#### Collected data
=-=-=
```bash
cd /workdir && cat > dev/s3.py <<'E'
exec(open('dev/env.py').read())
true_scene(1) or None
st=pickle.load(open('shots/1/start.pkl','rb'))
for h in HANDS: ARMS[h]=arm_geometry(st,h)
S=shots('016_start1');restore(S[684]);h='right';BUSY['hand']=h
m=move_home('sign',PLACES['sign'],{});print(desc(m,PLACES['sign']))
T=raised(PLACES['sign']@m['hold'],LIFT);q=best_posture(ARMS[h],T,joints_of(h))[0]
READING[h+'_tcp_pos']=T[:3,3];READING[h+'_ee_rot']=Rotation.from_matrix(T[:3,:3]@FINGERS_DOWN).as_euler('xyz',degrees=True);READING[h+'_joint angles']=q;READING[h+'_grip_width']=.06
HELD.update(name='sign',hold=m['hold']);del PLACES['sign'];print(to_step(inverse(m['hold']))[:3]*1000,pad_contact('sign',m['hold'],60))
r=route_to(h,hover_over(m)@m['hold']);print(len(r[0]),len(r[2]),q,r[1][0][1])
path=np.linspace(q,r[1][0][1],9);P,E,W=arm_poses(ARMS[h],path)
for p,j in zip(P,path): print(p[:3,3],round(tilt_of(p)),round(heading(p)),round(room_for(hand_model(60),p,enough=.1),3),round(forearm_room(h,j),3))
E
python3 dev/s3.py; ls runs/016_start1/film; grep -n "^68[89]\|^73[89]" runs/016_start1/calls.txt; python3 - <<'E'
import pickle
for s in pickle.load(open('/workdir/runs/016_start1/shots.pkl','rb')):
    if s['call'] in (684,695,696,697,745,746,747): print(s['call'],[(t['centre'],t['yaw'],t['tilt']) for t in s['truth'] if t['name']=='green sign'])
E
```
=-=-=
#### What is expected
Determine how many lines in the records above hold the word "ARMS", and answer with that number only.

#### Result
3